For the second time that day, Oscar found himself drawn to that mushy, ugly spot on the banks of the Thames where he had first made love.
It was a particularly yellow day. For no particular reason. Yellow light fell soft and translucent from the sky, touching the capital mesh of screaming nonsense around him and dancing a graceful ballet with the old polluted river.
The hot sun beating down on him as it was, Oscar's face crumpled in a strained irritation. As much as he adored the yellowness of London, that day he felt an intense dislike for natural forces which made him do something ugly. Such as squinting in the harsh glare of the almighty sun. One thing Oscar had always hated was ugliness, especially in himself.
To avoid the sun's glare Oscar wore a wide-brimmed black hat, the kind he imagined Victorian gentlemen would have worn. In fact, on this particular day the sun did not bother his vision at all. Later it tormented him by boiling him alive through his thick black overcoat. How fine he had looked in the tailor's mirror, the hat and coat matching perfectly. Oscar had never anticipated the coat would make him so very warm and, burning up though he was, he daren't remove it due to his rather portly embarrassing frame and his ridiculously bright orange braces.
"What a cruel world this is!" Oscar muttered to himself. He thought about his cavemen ancestors and to what lengths they had gone to master the elements. But nature would always dominate mankind, he concluded, it was simply the way of things.
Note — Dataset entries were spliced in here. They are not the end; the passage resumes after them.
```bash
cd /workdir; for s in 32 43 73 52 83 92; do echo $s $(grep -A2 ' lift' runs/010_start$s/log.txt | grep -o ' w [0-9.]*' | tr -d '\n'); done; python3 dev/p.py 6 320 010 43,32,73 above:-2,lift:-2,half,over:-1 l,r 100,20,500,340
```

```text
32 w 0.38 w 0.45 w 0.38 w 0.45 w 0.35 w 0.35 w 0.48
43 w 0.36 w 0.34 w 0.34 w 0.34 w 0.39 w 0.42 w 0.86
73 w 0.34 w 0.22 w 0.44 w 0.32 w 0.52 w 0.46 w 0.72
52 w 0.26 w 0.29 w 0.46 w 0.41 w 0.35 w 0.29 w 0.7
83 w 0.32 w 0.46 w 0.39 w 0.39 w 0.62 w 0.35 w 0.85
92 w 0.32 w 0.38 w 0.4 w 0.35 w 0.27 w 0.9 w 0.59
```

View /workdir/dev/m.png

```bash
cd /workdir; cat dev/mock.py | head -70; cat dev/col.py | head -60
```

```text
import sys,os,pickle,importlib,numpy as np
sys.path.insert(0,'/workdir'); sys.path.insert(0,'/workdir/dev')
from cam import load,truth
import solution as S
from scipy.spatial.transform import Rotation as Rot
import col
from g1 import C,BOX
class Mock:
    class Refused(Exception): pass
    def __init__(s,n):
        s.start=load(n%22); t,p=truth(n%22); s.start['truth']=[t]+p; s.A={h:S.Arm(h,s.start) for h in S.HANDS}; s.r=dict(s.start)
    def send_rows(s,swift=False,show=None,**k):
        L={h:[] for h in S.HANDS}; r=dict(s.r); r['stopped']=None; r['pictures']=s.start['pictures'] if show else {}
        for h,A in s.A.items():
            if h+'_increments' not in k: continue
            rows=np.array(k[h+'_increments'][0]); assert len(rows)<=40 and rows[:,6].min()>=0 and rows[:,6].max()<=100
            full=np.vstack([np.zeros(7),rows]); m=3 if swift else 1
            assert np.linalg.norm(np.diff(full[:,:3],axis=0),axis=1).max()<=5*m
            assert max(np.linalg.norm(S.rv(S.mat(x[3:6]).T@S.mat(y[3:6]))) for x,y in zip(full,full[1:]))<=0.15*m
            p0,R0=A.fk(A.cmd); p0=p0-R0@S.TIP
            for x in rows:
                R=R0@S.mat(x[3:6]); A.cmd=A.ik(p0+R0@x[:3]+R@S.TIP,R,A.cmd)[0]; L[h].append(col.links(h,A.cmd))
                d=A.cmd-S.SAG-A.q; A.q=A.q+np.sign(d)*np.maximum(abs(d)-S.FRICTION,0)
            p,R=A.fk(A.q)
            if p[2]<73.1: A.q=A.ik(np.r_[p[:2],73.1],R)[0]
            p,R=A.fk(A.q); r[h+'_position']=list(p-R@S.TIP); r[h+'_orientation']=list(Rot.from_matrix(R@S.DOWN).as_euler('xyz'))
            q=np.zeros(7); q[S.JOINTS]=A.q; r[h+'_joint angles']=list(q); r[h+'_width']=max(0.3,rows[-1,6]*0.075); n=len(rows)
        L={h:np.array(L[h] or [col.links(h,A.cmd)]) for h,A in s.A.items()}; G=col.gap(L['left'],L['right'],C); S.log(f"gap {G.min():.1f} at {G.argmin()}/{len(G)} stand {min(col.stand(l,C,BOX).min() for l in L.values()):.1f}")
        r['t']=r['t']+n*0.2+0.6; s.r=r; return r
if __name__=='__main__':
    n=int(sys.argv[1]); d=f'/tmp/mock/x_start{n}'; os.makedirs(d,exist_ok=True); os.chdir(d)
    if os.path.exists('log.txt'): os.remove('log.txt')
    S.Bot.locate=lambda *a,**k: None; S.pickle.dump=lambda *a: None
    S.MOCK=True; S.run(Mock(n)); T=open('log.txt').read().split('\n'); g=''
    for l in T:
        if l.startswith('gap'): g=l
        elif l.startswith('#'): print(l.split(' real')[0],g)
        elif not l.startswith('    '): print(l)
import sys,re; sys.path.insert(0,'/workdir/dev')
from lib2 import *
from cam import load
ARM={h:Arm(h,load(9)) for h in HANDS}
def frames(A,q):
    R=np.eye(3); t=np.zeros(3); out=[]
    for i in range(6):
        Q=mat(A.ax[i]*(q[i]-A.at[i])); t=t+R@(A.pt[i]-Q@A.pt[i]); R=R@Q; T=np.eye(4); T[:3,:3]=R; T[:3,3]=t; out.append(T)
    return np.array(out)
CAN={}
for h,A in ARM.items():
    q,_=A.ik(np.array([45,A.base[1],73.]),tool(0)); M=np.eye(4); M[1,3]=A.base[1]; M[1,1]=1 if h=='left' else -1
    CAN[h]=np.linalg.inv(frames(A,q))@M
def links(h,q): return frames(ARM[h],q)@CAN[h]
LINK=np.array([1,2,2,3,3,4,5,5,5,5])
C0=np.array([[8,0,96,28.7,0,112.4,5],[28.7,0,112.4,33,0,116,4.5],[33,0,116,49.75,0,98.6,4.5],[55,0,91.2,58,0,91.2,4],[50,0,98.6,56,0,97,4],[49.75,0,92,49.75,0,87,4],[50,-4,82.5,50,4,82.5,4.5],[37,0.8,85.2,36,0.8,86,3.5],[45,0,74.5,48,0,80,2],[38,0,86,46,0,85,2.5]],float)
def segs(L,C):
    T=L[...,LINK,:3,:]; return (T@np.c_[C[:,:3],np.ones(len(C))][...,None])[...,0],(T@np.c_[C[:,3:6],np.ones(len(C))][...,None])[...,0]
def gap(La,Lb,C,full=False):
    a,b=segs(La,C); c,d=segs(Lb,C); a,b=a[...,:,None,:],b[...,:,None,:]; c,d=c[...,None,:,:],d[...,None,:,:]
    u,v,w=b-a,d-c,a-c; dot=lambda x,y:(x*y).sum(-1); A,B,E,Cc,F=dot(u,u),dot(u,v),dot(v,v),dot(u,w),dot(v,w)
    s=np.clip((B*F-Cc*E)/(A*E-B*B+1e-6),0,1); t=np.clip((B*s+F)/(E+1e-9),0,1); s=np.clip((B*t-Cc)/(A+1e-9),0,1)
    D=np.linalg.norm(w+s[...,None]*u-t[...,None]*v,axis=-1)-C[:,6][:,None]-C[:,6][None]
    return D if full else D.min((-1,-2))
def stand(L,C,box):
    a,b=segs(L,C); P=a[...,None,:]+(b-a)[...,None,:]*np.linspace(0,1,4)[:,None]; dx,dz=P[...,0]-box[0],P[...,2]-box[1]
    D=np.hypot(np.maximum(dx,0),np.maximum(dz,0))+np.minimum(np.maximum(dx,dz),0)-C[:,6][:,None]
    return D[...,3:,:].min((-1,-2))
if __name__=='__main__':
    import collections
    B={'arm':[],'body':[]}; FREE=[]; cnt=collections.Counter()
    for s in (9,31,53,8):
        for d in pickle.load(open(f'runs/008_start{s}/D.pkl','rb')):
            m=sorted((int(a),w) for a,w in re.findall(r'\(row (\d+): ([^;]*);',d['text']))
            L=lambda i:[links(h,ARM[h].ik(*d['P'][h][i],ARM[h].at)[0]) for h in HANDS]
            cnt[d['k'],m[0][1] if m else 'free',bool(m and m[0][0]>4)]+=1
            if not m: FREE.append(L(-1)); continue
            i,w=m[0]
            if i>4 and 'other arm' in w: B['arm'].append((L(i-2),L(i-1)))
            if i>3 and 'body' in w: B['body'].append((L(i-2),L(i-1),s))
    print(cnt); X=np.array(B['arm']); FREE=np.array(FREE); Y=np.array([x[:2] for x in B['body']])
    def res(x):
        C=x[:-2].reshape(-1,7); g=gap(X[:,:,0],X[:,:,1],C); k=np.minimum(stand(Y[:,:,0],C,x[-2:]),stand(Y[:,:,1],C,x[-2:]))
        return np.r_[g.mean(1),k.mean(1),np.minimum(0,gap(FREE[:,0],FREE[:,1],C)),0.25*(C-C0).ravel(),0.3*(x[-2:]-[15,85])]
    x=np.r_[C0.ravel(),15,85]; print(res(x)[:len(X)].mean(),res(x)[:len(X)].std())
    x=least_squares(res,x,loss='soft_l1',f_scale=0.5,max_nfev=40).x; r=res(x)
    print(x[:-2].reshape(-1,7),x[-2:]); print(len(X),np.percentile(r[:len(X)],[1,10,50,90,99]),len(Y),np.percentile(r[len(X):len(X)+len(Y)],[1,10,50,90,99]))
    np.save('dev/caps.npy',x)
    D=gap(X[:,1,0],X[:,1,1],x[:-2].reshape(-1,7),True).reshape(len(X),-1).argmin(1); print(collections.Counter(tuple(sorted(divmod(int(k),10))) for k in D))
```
Oscar realised he was brooding again, and set off along the banks of the Thames, after kicking some dirt over the spot where he had first made love. The yellow was beginning to leave London on its way to some foreign clime and a wily demonic red gradually replaced it. Oscar once revelled in sunsets, when he was a slim young poet, very much in love with life. Now he hated the twilight time. It represented death and age for Oscar, both natural inevitabilities over which Oscar had no control. Oscar liked to be in control.
He hurried towards home. He looked forward to conversing with Master Emerald.
By the statue of Queen Victoria, Oscar was approached by a small young woman wearing a dusty army jacket and blue plaits in her hair.
Oscar paused dumbfounded. He could hear the girl talking, but only in a special little room in his head, the rest of him was concentrating on a terrifying wail which came from the river.
The girl was still raving. Oscar suddenly went into action; pushing the girl out of his way, loudly proclaiming 'Excuse me, my dear, it appears I am needed!'
He stormed towards the river, his wild hair throwing itself back and forth beneath the wide brimmed hat. On the banks, curiously at the same spot he had stood minutes earlier, he was accosted by a group of screaming children.
The tallest, a dark-haired skinny youth, tugged on his blazer shouting ' Please, mister, little Tommy's fallen in the old Father Thames. Help him mister, please!'
Without thinking of the consequences, Oscar went into action.